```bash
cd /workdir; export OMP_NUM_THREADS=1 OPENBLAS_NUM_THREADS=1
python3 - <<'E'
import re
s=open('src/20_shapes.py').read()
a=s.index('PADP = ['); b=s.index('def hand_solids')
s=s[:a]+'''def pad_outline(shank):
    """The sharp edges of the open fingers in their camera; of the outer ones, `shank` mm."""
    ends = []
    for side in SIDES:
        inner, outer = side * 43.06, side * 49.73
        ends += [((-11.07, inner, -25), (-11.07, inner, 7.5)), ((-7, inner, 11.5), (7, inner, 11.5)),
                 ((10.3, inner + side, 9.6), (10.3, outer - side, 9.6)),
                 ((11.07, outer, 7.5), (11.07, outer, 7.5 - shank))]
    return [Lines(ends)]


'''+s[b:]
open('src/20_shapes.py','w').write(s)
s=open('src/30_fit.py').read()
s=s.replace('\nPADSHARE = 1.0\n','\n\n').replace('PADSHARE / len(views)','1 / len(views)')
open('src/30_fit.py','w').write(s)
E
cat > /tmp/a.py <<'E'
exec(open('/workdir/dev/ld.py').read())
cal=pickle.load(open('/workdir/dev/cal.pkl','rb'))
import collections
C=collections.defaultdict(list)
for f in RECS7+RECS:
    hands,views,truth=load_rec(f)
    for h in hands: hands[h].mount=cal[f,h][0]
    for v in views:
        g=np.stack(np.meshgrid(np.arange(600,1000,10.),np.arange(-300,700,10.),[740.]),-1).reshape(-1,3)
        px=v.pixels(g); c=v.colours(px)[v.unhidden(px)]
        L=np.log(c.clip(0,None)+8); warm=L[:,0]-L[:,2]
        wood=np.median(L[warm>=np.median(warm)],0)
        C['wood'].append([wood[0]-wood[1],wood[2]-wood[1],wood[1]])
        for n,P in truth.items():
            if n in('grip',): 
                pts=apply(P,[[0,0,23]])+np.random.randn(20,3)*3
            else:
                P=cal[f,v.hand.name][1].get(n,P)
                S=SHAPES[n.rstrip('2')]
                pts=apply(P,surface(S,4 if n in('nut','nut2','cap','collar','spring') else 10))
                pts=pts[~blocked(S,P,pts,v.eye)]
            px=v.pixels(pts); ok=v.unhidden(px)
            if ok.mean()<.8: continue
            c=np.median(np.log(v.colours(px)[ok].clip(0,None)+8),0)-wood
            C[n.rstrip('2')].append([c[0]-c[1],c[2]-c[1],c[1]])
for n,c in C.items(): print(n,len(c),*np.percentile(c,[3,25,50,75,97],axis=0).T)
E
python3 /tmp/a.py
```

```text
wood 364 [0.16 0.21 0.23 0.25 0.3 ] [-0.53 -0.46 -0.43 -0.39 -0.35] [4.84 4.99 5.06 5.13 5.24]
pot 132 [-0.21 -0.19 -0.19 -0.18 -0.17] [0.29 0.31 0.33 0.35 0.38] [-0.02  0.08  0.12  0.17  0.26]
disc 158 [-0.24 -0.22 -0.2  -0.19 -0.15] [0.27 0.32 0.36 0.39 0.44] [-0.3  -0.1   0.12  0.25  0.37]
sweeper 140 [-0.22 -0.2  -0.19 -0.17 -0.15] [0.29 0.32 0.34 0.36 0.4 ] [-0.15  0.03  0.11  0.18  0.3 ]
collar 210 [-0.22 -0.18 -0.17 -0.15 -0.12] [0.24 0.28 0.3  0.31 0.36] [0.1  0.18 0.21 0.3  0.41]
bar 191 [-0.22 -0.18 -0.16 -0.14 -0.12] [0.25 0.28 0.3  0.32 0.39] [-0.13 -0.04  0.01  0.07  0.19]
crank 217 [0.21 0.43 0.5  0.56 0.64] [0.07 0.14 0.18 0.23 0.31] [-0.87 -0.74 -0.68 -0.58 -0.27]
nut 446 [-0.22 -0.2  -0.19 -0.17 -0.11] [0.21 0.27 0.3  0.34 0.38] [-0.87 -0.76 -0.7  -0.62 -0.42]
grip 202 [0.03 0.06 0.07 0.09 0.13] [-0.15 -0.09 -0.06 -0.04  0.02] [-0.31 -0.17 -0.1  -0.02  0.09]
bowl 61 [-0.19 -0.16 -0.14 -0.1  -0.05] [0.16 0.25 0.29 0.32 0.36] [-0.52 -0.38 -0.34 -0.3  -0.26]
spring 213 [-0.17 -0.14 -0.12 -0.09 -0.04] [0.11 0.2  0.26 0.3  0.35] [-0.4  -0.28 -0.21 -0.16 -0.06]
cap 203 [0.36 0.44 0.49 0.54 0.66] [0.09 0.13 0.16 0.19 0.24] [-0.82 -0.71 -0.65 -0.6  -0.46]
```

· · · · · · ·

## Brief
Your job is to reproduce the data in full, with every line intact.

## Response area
```bash
cd /workdir; export OMP_NUM_THREADS=1 OPENBLAS_NUM_THREADS=1
python3 - <<'E'
import re
s=open('src/20_shapes.py').read()
a=s.index('PADP = ['); b=s.index('def hand_solids')
s=s[:a]+'''def pad_outline(shank):
    """The sharp edges of the open fingers in their camera; of the outer ones, `shank` mm."""
    ends = []
    for side in SIDES:
        inner, outer = side * 43.06, side * 49.73
        ends += [((-11.07, inner, -25), (-11.07, inner, 7.5)), ((-7, inner, 11.5), (7, inner, 11.5)),
                 ((10.3, inner + side, 9.6), (10.3, outer - side, 9.6)),
                 ((11.07, outer, 7.5), (11.07, outer, 7.5 - shank))]
    return [Lines(ends)]


'''+s[b:]
open('src/20_shapes.py','w').write(s)
s=open('src/30_fit.py').read()
s=s.replace('\nPADSHARE = 1.0\n','\n\n').replace('PADSHARE / len(views)','1 / len(views)')
open('src/30_fit.py','w').write(s)
E
cat > /tmp/a.py <<'E'
exec(open('/workdir/dev/ld.py').read())
cal=pickle.load(open('/workdir/dev/cal.pkl','rb'))
import collections
C=collections.defaultdict(list)
for f in RECS7+RECS:
    hands,views,truth=load_rec(f)
    for h in hands: hands[h].mount=cal[f,h][0]
    for v in views:
        g=np.stack(np.meshgrid(np.arange(600,1000,10.),np.arange(-300,700,10.),[740.]),-1).reshape(-1,3)
        px=v.pixels(g); c=v.colours(px)[v.unhidden(px)]
        L=np.log(c.clip(0,None)+8); warm=L[:,0]-L[:,2]
        wood=np.median(L[warm>=np.median(warm)],0)
        C['wood'].append([wood[0]-wood[1],wood[2]-wood[1],wood[1]])
        for n,P in truth.items():
            if n in('grip',): 
                pts=apply(P,[[0,0,23]])+np.random.randn(20,3)*3
            else:
                P=cal[f,v.hand.name][1].get(n,P)
                S=SHAPES[n.rstrip('2')]
                pts=apply(P,surface(S,4 if n in('nut','nut2','cap','collar','spring') else 10))
                pts=pts[~blocked(S,P,pts,v.eye)]
            px=v.pixels(pts); ok=v.unhidden(px)
            if ok.mean()<.8: continue
            c=np.median(np.log(v.colours(px)[ok].clip(0,None)+8),0)-wood
            C[n.rstrip('2')].append([c[0]-c[1],c[2]-c[1],c[1]])
for n,c in C.items(): print(n,len(c),*np.percentile(c,[3,25,50,75,97],axis=0).T)
E
python3 /tmp/a.py
```

```text
wood 364 [0.16 0.21 0.23 0.25 0.3 ] [-0.53 -0.46 -0.43 -0.39 -0.35] [4.84 4.99 5.06 5.13 5.24]
pot 132 [-0.21 -0.19 -0.19 -0.18 -0.17] [0.29 0.31 0.33 0.35 0.38] [-0.02  0.08  0.12  0.17  0.26]
disc 158 [-0.24 -0.22 -0.2  -0.19 -0.15] [0.27 0.32 0.36 0.39 0.44] [-0.3  -0.1   0.12  0.25  0.37]
sweeper 140 [-0.22 -0.2  -0.19 -0.17 -0.15] [0.29 0.32 0.34 0.36 0.4 ] [-0.15  0.03  0.11  0.18  0.3 ]
collar 210 [-0.22 -0.18 -0.17 -0.15 -0.12] [0.24 0.28 0.3  0.31 0.36] [0.1  0.18 0.21 0.3  0.41]
bar 191 [-0.22 -0.18 -0.16 -0.14 -0.12] [0.25 0.28 0.3  0.32 0.39] [-0.13 -0.04  0.01  0.07  0.19]
crank 217 [0.21 0.43 0.5  0.56 0.64] [0.07 0.14 0.18 0.23 0.31] [-0.87 -0.74 -0.68 -0.58 -0.27]
nut 446 [-0.22 -0.2  -0.19 -0.17 -0.11] [0.21 0.27 0.3  0.34 0.38] [-0.87 -0.76 -0.7  -0.62 -0.42]
grip 202 [0.03 0.06 0.07 0.09 0.13] [-0.15 -0.09 -0.06 -0.04  0.02] [-0.31 -0.17 -0.1  -0.02  0.09]
bowl 61 [-0.19 -0.16 -0.14 -0.1  -0.05] [0.16 0.25 0.29 0.32 0.36] [-0.52 -0.38 -0.34 -0.3  -0.26]
spring 213 [-0.17 -0.14 -0.12 -0.09 -0.04] [0.11 0.2  0.26 0.3  0.35] [-0.4  -0.28 -0.21 -0.16 -0.06]
cap 203 [0.36 0.44 0.49 0.54 0.66] [0.09 0.13 0.16 0.19 0.24] [-0.82 -0.71 -0.65 -0.6  -0.46]
```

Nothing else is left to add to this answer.